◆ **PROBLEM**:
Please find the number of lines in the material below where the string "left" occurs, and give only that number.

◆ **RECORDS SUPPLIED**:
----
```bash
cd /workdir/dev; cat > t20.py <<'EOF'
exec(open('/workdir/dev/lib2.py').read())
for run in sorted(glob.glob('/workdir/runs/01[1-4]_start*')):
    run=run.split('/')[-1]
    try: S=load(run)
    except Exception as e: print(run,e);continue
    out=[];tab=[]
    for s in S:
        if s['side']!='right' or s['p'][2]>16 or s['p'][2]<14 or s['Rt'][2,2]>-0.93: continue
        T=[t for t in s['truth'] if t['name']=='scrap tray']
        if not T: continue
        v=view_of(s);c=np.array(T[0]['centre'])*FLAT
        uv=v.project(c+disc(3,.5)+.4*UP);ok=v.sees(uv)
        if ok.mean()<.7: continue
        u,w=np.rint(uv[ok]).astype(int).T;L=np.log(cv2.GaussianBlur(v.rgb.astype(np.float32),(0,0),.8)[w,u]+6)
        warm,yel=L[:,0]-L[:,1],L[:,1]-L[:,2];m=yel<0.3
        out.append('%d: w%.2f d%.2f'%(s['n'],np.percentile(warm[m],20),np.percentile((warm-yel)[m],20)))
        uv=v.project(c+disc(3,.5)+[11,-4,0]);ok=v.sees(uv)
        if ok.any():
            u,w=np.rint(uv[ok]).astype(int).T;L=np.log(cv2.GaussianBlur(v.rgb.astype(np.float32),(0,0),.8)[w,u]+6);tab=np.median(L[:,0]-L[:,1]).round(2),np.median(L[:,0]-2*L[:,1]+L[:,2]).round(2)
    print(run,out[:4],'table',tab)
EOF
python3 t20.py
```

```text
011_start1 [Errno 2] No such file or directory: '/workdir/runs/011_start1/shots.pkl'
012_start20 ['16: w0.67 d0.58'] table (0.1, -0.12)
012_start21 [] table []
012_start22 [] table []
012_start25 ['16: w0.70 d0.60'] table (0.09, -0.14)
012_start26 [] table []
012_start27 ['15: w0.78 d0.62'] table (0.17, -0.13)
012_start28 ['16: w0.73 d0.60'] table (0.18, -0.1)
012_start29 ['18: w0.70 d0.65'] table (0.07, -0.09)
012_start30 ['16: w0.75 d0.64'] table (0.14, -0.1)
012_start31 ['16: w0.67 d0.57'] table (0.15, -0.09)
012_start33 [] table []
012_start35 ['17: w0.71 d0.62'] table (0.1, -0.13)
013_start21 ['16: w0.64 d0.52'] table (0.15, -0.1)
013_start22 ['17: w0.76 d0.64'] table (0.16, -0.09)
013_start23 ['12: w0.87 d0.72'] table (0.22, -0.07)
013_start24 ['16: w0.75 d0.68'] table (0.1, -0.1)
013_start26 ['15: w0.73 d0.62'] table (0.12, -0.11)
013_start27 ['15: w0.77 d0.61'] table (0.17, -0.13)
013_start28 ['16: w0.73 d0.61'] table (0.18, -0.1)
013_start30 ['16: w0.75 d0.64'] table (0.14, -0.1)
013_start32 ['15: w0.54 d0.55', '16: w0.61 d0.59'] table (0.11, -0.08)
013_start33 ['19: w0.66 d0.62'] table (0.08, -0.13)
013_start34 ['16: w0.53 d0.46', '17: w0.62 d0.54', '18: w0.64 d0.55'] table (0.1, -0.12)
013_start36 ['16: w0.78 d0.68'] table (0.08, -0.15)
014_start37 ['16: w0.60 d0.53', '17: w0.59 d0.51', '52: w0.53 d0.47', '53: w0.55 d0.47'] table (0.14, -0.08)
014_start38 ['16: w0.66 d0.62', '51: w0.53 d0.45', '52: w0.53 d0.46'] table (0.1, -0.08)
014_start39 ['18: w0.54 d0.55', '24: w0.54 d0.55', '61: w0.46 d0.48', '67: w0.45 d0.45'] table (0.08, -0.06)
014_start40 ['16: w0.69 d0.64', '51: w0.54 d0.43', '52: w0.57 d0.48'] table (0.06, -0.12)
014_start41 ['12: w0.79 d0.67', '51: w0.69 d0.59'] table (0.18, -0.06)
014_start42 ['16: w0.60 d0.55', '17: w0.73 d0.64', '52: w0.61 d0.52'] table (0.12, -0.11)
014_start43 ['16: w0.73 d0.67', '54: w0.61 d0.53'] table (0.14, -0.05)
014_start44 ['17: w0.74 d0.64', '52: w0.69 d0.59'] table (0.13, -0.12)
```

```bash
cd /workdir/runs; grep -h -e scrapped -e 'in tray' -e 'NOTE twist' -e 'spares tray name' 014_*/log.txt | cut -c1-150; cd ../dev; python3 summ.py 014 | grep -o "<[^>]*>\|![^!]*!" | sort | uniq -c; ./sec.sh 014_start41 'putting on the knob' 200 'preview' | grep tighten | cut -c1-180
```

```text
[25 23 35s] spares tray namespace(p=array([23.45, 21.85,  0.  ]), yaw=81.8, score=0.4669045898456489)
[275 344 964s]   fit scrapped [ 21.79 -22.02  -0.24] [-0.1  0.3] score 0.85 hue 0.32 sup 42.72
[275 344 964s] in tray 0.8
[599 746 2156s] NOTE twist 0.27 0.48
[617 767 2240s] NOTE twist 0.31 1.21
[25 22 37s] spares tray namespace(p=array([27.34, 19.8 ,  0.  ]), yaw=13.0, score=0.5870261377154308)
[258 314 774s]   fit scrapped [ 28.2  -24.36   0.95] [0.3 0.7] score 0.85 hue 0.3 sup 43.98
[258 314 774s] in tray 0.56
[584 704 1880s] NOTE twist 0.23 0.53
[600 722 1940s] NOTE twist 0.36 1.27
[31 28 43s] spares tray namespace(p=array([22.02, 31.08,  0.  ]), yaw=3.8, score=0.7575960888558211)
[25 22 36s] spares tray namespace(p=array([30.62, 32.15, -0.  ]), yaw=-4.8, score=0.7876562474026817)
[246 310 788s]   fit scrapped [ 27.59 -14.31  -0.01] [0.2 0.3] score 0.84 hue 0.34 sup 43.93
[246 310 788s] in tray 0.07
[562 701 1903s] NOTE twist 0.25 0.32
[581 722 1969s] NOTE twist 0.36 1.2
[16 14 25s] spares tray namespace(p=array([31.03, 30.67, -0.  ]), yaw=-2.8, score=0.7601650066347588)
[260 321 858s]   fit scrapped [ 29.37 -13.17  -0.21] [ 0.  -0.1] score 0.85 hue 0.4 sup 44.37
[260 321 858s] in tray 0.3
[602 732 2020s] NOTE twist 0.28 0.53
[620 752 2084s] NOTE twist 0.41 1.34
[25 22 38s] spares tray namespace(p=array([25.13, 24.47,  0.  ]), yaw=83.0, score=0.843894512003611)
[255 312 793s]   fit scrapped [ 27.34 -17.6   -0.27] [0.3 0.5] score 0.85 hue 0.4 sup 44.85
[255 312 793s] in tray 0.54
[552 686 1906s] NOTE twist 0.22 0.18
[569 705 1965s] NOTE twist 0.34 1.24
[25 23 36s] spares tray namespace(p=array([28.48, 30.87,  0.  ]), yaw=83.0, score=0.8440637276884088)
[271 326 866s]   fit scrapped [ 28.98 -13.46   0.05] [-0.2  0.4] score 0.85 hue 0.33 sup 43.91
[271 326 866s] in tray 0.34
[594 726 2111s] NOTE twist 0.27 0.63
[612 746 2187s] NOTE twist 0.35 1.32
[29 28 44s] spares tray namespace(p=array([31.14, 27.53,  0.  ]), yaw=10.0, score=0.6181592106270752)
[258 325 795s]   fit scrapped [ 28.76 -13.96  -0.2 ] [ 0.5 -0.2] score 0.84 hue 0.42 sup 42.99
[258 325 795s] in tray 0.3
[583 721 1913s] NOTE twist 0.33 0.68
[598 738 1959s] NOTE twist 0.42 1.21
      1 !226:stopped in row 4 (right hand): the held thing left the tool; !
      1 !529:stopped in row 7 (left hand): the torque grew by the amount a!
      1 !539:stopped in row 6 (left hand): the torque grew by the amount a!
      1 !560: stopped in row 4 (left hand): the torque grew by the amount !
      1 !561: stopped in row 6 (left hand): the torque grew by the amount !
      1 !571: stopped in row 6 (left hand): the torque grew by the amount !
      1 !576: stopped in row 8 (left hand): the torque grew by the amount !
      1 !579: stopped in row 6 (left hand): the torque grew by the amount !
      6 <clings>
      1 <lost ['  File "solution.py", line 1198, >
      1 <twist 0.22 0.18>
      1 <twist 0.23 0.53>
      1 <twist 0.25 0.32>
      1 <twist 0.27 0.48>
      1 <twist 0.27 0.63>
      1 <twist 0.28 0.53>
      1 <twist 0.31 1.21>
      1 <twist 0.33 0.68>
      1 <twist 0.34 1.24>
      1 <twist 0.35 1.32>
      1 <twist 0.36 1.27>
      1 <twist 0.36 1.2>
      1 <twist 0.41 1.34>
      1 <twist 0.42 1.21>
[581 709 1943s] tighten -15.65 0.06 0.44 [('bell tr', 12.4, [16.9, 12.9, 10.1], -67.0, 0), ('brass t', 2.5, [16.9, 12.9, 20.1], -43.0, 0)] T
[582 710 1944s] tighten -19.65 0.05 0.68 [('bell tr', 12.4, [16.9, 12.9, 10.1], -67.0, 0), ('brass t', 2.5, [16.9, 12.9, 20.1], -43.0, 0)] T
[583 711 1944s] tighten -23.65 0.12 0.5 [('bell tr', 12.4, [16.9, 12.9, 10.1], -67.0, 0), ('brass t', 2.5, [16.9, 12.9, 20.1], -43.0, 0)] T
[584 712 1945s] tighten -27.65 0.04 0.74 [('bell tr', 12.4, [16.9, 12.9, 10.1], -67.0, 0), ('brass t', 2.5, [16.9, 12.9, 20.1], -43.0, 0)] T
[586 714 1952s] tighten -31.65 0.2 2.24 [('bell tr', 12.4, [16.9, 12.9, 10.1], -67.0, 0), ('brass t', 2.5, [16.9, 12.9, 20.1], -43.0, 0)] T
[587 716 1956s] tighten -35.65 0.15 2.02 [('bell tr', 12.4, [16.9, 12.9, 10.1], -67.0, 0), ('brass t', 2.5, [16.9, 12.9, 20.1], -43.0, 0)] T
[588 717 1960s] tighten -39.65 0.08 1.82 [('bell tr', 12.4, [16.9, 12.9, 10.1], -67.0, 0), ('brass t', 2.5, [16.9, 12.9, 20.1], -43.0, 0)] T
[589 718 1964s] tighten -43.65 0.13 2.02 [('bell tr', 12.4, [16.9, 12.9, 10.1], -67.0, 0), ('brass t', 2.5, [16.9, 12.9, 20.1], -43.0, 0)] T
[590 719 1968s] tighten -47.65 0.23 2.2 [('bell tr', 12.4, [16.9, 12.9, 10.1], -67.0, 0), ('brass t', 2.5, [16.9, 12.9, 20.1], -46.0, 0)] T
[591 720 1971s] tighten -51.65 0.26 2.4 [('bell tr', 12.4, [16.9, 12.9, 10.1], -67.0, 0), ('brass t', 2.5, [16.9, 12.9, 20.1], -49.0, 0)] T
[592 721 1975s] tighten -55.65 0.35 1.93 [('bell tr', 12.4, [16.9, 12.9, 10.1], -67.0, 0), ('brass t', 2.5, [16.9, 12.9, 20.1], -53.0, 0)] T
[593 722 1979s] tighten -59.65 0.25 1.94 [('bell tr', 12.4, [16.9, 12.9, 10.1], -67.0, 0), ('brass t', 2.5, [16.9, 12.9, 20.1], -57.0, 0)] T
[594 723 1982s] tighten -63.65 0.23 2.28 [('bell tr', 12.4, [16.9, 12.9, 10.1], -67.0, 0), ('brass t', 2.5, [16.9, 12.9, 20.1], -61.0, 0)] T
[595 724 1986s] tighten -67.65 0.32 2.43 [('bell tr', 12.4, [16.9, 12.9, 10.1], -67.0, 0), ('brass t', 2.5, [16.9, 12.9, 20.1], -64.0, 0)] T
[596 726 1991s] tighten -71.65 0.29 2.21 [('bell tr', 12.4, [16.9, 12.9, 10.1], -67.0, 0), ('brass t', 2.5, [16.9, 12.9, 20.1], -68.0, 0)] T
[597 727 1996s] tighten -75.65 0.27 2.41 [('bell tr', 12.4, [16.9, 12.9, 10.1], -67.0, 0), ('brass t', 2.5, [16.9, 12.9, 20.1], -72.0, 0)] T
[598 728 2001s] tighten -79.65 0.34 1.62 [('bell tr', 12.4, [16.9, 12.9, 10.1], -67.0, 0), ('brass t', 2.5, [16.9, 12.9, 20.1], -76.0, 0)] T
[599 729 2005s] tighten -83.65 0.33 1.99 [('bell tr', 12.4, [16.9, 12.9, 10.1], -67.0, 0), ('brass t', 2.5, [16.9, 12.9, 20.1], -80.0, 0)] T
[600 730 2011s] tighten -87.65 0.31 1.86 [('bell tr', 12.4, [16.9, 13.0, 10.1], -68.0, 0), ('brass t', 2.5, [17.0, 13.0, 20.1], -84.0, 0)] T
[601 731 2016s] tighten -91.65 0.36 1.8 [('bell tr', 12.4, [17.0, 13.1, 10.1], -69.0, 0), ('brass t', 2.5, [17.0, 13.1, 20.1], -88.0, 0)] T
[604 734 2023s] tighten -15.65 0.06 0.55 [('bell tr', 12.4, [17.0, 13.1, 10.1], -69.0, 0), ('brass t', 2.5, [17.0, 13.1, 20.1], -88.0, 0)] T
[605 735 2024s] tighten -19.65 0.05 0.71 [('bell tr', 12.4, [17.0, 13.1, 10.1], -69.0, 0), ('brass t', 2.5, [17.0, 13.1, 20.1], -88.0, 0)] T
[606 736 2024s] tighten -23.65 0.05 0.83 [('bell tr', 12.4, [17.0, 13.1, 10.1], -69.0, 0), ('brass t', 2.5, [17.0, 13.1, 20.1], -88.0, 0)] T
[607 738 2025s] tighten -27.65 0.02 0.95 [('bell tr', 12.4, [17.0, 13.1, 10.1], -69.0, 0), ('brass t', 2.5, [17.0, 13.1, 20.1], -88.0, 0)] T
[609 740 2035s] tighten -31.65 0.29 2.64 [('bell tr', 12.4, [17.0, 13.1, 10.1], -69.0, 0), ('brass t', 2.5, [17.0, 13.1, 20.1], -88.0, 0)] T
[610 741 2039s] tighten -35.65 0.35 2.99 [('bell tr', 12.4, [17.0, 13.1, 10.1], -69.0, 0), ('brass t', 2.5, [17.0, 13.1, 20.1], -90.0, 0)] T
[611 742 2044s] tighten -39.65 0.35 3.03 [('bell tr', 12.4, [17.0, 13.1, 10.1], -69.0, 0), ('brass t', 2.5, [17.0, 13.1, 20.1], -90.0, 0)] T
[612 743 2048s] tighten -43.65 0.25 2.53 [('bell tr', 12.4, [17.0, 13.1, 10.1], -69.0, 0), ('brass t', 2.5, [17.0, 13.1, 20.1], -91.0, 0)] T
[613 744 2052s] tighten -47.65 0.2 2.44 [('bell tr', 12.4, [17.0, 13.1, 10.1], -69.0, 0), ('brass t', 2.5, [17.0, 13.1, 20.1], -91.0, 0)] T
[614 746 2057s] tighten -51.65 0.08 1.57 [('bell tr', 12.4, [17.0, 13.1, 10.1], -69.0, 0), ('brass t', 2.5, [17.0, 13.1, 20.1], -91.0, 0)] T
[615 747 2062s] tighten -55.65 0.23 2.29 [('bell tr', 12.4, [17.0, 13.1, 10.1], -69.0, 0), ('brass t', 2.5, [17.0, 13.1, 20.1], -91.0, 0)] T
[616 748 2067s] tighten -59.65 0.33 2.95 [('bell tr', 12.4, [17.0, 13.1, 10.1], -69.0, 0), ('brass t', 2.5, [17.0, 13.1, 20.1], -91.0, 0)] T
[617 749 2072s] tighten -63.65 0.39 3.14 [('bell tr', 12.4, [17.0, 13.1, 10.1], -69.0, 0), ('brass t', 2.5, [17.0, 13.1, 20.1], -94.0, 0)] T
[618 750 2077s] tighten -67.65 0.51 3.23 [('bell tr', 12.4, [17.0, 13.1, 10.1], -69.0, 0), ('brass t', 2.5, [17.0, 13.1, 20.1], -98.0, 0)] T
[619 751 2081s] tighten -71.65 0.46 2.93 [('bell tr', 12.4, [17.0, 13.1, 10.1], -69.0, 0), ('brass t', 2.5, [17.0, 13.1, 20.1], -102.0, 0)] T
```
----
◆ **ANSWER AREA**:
8